Il violino di Krylov sulle note di Mendelssohn
«È uno dei brani che mi accompagnano da una vita; mi misi a studiarlo quando avevo 11 anni, presto ho iniziato a suonarlo in pubblico, a 16 con Kitaenko a Mosca: fu trasmesso in radio in tutta la Russia, ma a quell’età non sei cosciente della rilevanza mediatica, mi piaceva suonare con Dimitri e adoravo la musica di Mendelssohn, per me quello era il massimo e non pensavo alla notorietà che mi avrebbe portato quel concerto». Sergej Krylov, reduce da una tournée in patria dove è atteso anche nei prossimi mesi con direttori del calibro di Spivakov, Gergiev e Termikanov torna stasera a confrontarsi col Concerto di Mendelssohn, uno dei più amati e popolari dell’intera letteratura violinistica; lo fa nella doppia veste di solista e direttore, alla guida del Pomeriggi Musicali.

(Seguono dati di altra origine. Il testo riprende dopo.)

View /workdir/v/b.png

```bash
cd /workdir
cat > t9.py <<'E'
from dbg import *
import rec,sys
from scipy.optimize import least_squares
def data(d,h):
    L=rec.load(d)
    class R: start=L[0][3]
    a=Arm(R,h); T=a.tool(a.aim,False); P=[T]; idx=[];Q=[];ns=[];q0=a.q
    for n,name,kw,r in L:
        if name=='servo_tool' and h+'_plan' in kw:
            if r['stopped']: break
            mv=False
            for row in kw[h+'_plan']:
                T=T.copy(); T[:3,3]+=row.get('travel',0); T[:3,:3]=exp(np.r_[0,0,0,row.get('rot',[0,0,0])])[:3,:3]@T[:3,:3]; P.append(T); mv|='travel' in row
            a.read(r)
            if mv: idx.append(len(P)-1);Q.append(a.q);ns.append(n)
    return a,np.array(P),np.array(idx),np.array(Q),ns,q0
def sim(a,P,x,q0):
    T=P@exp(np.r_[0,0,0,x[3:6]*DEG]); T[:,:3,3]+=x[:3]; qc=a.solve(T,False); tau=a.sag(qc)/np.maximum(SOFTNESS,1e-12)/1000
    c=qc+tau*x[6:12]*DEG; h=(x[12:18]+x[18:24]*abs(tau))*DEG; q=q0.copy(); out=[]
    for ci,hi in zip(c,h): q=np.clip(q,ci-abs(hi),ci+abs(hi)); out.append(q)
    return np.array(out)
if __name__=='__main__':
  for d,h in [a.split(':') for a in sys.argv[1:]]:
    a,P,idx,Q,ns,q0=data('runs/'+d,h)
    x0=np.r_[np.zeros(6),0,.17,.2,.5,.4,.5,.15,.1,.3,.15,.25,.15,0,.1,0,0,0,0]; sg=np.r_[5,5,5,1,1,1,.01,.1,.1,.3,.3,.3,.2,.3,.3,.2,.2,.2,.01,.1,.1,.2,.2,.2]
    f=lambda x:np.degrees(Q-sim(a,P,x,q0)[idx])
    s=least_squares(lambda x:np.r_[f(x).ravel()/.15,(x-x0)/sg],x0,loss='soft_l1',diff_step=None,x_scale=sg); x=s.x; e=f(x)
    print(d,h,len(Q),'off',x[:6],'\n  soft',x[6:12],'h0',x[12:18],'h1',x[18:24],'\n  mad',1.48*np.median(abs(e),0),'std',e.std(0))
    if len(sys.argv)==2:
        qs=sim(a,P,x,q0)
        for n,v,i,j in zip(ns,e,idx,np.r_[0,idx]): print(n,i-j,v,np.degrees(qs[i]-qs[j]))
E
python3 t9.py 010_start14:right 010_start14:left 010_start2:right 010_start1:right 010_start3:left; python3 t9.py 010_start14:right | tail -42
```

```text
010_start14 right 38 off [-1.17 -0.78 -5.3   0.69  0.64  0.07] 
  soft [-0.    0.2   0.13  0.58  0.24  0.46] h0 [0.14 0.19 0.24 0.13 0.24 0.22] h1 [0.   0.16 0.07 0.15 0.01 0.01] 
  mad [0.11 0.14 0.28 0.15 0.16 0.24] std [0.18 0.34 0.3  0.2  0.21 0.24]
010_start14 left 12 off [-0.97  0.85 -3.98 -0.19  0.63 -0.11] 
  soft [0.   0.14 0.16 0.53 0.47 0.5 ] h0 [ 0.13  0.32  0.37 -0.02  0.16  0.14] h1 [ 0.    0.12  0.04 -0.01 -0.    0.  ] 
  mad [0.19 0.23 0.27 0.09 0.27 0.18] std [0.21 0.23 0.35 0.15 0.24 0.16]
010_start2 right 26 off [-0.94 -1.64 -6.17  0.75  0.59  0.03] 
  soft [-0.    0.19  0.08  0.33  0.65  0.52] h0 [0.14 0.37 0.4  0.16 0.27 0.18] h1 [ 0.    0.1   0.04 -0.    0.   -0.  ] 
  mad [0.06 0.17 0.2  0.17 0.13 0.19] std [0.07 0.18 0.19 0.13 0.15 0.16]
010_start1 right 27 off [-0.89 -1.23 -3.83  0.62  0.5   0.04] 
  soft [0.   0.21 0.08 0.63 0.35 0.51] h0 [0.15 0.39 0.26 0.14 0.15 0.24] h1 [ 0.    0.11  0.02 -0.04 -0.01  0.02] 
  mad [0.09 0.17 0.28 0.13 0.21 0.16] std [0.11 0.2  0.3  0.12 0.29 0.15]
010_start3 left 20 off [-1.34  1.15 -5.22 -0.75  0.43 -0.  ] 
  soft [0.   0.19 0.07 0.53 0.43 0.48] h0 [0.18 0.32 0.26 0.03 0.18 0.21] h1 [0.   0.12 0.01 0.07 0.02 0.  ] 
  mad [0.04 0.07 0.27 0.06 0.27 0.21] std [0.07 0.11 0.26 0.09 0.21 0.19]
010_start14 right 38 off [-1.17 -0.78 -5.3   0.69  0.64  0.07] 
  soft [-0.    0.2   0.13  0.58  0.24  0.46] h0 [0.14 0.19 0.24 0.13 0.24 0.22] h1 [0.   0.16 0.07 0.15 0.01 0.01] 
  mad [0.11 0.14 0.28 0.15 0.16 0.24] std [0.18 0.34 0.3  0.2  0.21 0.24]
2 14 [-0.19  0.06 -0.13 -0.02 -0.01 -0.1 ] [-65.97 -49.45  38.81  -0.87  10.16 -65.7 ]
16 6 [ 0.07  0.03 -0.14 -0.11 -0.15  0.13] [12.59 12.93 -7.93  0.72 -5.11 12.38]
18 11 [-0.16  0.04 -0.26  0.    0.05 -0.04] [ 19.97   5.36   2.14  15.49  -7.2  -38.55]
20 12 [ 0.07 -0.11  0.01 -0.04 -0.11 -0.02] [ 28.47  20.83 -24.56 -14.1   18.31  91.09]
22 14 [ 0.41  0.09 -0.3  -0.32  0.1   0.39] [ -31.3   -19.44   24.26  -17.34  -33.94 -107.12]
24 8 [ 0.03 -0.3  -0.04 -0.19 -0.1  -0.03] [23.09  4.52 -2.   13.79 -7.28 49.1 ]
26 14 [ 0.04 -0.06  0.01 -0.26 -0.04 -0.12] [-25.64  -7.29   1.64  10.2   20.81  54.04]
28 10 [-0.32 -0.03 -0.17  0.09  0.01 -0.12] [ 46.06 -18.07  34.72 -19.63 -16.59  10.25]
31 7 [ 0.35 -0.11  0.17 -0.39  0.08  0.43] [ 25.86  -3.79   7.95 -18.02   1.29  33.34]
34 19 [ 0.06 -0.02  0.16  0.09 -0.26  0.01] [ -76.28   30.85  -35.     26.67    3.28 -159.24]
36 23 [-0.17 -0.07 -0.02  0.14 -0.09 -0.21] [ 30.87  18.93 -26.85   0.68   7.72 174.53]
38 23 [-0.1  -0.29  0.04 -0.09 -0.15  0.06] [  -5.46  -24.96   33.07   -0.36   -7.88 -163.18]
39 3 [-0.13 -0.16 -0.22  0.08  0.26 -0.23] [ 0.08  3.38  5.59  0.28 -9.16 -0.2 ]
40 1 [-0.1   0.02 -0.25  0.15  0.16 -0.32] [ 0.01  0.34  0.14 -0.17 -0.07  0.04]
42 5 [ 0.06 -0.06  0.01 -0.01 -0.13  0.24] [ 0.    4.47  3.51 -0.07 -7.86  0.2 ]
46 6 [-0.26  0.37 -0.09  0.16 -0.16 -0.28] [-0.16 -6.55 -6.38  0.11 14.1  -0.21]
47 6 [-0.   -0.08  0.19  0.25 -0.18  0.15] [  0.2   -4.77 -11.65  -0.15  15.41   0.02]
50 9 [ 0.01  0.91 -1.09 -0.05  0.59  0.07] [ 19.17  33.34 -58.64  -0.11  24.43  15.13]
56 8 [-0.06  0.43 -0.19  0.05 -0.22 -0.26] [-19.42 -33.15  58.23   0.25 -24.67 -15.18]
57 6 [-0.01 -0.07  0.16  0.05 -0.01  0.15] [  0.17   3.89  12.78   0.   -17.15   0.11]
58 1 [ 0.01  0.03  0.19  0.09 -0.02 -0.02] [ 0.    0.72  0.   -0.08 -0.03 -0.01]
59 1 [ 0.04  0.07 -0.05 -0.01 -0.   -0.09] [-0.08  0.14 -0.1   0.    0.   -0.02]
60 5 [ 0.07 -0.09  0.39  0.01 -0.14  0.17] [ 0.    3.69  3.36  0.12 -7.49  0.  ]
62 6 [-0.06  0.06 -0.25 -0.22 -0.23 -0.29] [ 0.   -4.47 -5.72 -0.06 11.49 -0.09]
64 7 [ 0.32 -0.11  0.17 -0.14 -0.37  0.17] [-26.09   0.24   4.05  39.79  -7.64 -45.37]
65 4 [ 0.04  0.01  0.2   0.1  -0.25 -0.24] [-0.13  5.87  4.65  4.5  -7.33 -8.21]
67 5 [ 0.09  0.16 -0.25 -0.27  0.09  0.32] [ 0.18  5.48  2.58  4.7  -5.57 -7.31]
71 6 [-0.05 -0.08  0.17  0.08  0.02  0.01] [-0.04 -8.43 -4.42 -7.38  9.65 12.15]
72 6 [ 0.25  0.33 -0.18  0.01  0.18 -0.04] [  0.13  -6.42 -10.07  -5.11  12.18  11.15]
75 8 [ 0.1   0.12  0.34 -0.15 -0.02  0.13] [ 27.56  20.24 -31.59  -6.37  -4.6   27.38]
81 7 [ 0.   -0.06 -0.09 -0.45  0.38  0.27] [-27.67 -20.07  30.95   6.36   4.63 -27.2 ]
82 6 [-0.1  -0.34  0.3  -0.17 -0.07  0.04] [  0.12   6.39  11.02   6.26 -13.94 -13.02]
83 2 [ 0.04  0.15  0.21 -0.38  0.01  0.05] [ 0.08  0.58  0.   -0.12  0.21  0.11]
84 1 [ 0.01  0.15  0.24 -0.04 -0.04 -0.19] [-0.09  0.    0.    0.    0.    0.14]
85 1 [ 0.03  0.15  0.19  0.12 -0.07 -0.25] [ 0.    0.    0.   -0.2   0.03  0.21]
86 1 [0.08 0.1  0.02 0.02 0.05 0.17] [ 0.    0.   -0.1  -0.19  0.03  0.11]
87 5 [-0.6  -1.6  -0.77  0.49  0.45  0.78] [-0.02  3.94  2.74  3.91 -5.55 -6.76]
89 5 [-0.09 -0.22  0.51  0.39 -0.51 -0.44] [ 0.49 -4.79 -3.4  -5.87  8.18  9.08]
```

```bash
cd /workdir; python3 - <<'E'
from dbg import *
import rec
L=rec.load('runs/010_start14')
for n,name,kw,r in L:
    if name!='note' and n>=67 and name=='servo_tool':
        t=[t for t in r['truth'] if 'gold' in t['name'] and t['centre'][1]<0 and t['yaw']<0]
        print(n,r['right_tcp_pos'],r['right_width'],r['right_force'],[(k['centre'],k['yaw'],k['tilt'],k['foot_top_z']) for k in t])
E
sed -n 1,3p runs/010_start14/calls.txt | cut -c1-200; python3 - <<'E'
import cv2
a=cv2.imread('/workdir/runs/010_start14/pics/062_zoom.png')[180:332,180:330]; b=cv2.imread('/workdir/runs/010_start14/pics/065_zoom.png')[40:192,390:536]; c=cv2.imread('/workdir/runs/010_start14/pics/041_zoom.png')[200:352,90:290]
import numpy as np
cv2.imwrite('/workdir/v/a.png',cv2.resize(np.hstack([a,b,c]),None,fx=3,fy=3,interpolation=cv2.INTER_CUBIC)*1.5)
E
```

«Non è facile abbinare queste due dimensioni in un brano dove il violino è chiamato a suonare quasi sempre, dalla prima pagina fino al virtuosistico finale, interamente percorso da ricami e arabeschi». Mendelssohn infatti rinuncia alla canonica esposizione con la sola orchestra cui segue l’entrata del solista: qui il violino intona subito il suo canto su un tremulo appena accennato dagli altri archi: «Un inizio splendido, la prima pagina è il momento che mi è sempre piaciuto di più di tutto il concerto; mi aveva stregato quando avevo 11 anni e mi conquista ogni volta che lo risuono ora, a 48. Ma non mi chieda perché, non glielo saprei spiegare: è bello e basta; o forse è talmente bello che non c’è nulla da aggiungere, se non l’invito ad ascoltarlo».
La stessa «non spiegazione» ricorre sulla collocazione del Concerto: Mendelssohn è detto il Mozart dell’Ottocento, il più classico dei romantici, «qui la struttura è decisamente classica, ma la musica è assolutamente romantica; non è spiegabile a parole, è proprio la fattura melodica a trasportarci in un mondo che non è più quello del classicismo viennese».
Due ore prima di suonare e dirigere (anche la sinfonia «Italiana»), Krylov dialogherà con il pubblico nella nostra lingua; il virtuoso moscovita parla infatti un perfetto italiano: «Mio padre fu uno dei primi liutai russi a specializzarsi in Italia; non avevo ancora dieci anni quando si trasferì a Cremona e noi con lui. Sarà anche per quello che ho deciso di dedicarmi al violino. Ho usato uno Stradivari, ma oggi suono un violino che mi ha costruito papà e per me è il massimo».